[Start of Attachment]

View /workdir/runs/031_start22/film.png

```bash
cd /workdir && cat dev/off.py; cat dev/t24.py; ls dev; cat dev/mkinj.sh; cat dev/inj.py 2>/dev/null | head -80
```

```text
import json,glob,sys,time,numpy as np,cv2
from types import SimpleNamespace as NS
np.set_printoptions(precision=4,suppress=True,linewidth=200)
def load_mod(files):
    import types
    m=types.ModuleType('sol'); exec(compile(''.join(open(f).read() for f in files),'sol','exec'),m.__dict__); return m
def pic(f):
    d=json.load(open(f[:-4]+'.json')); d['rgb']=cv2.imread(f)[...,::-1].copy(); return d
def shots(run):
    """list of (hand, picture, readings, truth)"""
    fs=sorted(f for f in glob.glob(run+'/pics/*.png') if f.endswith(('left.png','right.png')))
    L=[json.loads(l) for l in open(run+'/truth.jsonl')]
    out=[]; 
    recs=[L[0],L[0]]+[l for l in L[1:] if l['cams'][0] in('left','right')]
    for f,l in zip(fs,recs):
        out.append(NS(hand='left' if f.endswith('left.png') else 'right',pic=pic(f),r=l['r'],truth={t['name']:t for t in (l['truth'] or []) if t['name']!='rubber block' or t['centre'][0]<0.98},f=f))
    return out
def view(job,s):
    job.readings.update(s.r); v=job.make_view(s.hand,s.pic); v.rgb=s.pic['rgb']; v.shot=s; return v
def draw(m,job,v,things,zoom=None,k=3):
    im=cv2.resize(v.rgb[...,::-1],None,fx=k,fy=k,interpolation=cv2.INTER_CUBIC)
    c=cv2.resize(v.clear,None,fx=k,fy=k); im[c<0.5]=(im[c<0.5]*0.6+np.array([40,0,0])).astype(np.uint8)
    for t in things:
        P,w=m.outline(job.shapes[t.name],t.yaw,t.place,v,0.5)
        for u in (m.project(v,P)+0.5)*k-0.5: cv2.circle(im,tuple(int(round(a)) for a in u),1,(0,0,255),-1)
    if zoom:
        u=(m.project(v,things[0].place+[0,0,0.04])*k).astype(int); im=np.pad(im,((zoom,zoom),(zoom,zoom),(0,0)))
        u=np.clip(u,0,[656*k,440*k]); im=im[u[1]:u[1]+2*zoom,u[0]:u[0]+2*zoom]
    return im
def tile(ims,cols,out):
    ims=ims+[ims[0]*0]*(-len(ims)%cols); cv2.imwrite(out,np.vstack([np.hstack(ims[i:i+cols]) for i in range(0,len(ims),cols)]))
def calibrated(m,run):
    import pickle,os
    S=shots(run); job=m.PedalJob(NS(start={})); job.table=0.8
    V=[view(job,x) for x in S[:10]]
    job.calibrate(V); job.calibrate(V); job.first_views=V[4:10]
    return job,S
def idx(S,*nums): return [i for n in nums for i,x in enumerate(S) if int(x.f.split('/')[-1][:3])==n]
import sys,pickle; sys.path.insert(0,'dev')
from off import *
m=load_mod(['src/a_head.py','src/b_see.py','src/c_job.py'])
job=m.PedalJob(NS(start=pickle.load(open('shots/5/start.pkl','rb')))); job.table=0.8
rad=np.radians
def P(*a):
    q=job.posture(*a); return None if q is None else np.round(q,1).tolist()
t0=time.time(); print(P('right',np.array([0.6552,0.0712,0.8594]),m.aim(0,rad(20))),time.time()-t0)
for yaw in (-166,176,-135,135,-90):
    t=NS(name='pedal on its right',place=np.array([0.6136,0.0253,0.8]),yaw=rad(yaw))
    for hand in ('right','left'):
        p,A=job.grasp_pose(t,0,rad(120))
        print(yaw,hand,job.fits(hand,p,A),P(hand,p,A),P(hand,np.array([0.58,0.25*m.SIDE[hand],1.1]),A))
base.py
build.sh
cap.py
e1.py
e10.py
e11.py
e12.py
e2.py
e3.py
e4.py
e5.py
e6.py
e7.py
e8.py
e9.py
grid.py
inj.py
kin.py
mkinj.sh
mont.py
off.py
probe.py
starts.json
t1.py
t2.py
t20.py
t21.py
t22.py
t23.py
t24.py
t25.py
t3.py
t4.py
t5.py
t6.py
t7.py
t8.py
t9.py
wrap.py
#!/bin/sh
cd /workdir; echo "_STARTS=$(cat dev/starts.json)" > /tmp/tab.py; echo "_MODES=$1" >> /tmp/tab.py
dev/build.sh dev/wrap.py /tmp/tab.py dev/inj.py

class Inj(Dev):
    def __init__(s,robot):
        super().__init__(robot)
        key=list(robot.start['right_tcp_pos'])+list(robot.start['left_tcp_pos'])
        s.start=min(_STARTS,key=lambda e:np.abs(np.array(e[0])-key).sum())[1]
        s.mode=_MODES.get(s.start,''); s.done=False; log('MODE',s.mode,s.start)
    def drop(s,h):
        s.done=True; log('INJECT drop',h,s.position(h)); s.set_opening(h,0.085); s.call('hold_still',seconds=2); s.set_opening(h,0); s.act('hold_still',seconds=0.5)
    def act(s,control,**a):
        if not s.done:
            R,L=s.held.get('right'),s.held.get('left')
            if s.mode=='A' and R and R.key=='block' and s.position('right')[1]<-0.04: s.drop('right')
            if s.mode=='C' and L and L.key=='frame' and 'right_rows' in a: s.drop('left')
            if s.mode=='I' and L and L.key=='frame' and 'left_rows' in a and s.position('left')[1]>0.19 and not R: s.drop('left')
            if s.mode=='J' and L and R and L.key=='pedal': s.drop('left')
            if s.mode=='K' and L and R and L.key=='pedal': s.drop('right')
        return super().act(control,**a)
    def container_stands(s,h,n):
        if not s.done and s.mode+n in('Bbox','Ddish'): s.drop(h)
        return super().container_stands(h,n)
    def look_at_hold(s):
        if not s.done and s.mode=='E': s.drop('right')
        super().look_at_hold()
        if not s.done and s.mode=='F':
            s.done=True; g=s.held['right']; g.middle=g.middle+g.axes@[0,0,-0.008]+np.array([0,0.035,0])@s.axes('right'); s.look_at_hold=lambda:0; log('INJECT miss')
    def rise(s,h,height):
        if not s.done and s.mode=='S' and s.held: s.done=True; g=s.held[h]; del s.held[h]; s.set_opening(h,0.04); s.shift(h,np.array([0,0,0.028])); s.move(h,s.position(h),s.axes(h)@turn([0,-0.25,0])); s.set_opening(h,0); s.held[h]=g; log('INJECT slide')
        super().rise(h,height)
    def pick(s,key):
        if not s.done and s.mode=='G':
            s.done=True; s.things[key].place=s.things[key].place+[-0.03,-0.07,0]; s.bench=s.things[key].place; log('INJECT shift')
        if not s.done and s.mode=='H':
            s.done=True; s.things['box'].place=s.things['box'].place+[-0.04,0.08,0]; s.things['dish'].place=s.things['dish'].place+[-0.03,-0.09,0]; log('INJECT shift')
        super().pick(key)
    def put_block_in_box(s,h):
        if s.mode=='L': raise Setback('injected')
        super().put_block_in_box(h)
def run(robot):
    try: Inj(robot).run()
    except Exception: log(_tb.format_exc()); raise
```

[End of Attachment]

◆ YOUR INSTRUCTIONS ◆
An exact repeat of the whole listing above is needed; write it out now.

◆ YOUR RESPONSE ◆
View /workdir/runs/031_start22/film.png

```bash
cd /workdir && cat dev/off.py; cat dev/t24.py; ls dev; cat dev/mkinj.sh; cat dev/inj.py 2>/dev/null | head -80
```

```text
import json,glob,sys,time,numpy as np,cv2
from types import SimpleNamespace as NS
np.set_printoptions(precision=4,suppress=True,linewidth=200)
def load_mod(files):
    import types
    m=types.ModuleType('sol'); exec(compile(''.join(open(f).read() for f in files),'sol','exec'),m.__dict__); return m
def pic(f):
    d=json.load(open(f[:-4]+'.json')); d['rgb']=cv2.imread(f)[...,::-1].copy(); return d
def shots(run):
    """list of (hand, picture, readings, truth)"""
    fs=sorted(f for f in glob.glob(run+'/pics/*.png') if f.endswith(('left.png','right.png')))
    L=[json.loads(l) for l in open(run+'/truth.jsonl')]
    out=[]; 
    recs=[L[0],L[0]]+[l for l in L[1:] if l['cams'][0] in('left','right')]
    for f,l in zip(fs,recs):
        out.append(NS(hand='left' if f.endswith('left.png') else 'right',pic=pic(f),r=l['r'],truth={t['name']:t for t in (l['truth'] or []) if t['name']!='rubber block' or t['centre'][0]<0.98},f=f))
    return out
def view(job,s):
    job.readings.update(s.r); v=job.make_view(s.hand,s.pic); v.rgb=s.pic['rgb']; v.shot=s; return v
def draw(m,job,v,things,zoom=None,k=3):
    im=cv2.resize(v.rgb[...,::-1],None,fx=k,fy=k,interpolation=cv2.INTER_CUBIC)
    c=cv2.resize(v.clear,None,fx=k,fy=k); im[c<0.5]=(im[c<0.5]*0.6+np.array([40,0,0])).astype(np.uint8)
    for t in things:
        P,w=m.outline(job.shapes[t.name],t.yaw,t.place,v,0.5)
        for u in (m.project(v,P)+0.5)*k-0.5: cv2.circle(im,tuple(int(round(a)) for a in u),1,(0,0,255),-1)
    if zoom:
        u=(m.project(v,things[0].place+[0,0,0.04])*k).astype(int); im=np.pad(im,((zoom,zoom),(zoom,zoom),(0,0)))
        u=np.clip(u,0,[656*k,440*k]); im=im[u[1]:u[1]+2*zoom,u[0]:u[0]+2*zoom]
    return im
def tile(ims,cols,out):
    ims=ims+[ims[0]*0]*(-len(ims)%cols); cv2.imwrite(out,np.vstack([np.hstack(ims[i:i+cols]) for i in range(0,len(ims),cols)]))
def calibrated(m,run):
    import pickle,os
    S=shots(run); job=m.PedalJob(NS(start={})); job.table=0.8
    V=[view(job,x) for x in S[:10]]
    job.calibrate(V); job.calibrate(V); job.first_views=V[4:10]
    return job,S
def idx(S,*nums): return [i for n in nums for i,x in enumerate(S) if int(x.f.split('/')[-1][:3])==n]
import sys,pickle; sys.path.insert(0,'dev')
from off import *
m=load_mod(['src/a_head.py','src/b_see.py','src/c_job.py'])
job=m.PedalJob(NS(start=pickle.load(open('shots/5/start.pkl','rb')))); job.table=0.8
rad=np.radians
def P(*a):
    q=job.posture(*a); return None if q is None else np.round(q,1).tolist()
t0=time.time(); print(P('right',np.array([0.6552,0.0712,0.8594]),m.aim(0,rad(20))),time.time()-t0)
for yaw in (-166,176,-135,135,-90):
    t=NS(name='pedal on its right',place=np.array([0.6136,0.0253,0.8]),yaw=rad(yaw))
    for hand in ('right','left'):
        p,A=job.grasp_pose(t,0,rad(120))
        print(yaw,hand,job.fits(hand,p,A),P(hand,p,A),P(hand,np.array([0.58,0.25*m.SIDE[hand],1.1]),A))
base.py
build.sh
cap.py
e1.py
e10.py
e11.py
e12.py
e2.py
e3.py
e4.py
e5.py
e6.py
e7.py
e8.py
e9.py
grid.py
inj.py
kin.py
mkinj.sh
mont.py
off.py
probe.py
starts.json
t1.py
t2.py
t20.py
t21.py
t22.py
t23.py
t24.py
t25.py
t3.py
t4.py
t5.py
t6.py
t7.py
t8.py
t9.py
wrap.py
#!/bin/sh
cd /workdir; echo "_STARTS=$(cat dev/starts.json)" > /tmp/tab.py; echo "_MODES=$1" >> /tmp/tab.py
dev/build.sh dev/wrap.py /tmp/tab.py dev/inj.py

class Inj(Dev):
    def __init__(s,robot):
        super().__init__(robot)
        key=list(robot.start['right_tcp_pos'])+list(robot.start['left_tcp_pos'])
        s.start=min(_STARTS,key=lambda e:np.abs(np.array(e[0])-key).sum())[1]
        s.mode=_MODES.get(s.start,''); s.done=False; log('MODE',s.mode,s.start)
    def drop(s,h):
        s.done=True; log('INJECT drop',h,s.position(h)); s.set_opening(h,0.085); s.call('hold_still',seconds=2); s.set_opening(h,0); s.act('hold_still',seconds=0.5)
    def act(s,control,**a):
        if not s.done:
            R,L=s.held.get('right'),s.held.get('left')
            if s.mode=='A' and R and R.key=='block' and s.position('right')[1]<-0.04: s.drop('right')
            if s.mode=='C' and L and L.key=='frame' and 'right_rows' in a: s.drop('left')
            if s.mode=='I' and L and L.key=='frame' and 'left_rows' in a and s.position('left')[1]>0.19 and not R: s.drop('left')
            if s.mode=='J' and L and R and L.key=='pedal': s.drop('left')
            if s.mode=='K' and L and R and L.key=='pedal': s.drop('right')
        return super().act(control,**a)
    def container_stands(s,h,n):
        if not s.done and s.mode+n in('Bbox','Ddish'): s.drop(h)
        return super().container_stands(h,n)
    def look_at_hold(s):
        if not s.done and s.mode=='E': s.drop('right')
        super().look_at_hold()
        if not s.done and s.mode=='F':
            s.done=True; g=s.held['right']; g.middle=g.middle+g.axes@[0,0,-0.008]+np.array([0,0.035,0])@s.axes('right'); s.look_at_hold=lambda:0; log('INJECT miss')
    def rise(s,h,height):
        if not s.done and s.mode=='S' and s.held: s.done=True; g=s.held[h]; del s.held[h]; s.set_opening(h,0.04); s.shift(h,np.array([0,0,0.028])); s.move(h,s.position(h),s.axes(h)@turn([0,-0.25,0])); s.set_opening(h,0); s.held[h]=g; log('INJECT slide')
        super().rise(h,height)
    def pick(s,key):
        if not s.done and s.mode=='G':
            s.done=True; s.things[key].place=s.things[key].place+[-0.03,-0.07,0]; s.bench=s.things[key].place; log('INJECT shift')
        if not s.done and s.mode=='H':
            s.done=True; s.things['box'].place=s.things['box'].place+[-0.04,0.08,0]; s.things['dish'].place=s.things['dish'].place+[-0.03,-0.09,0]; log('INJECT shift')
        super().pick(key)
    def put_block_in_box(s,h):
        if s.mode=='L': raise Setback('injected')
        super().put_block_in_box(h)
def run(robot):
    try: Inj(robot).run()
    except Exception: log(_tb.format_exc()); raise
```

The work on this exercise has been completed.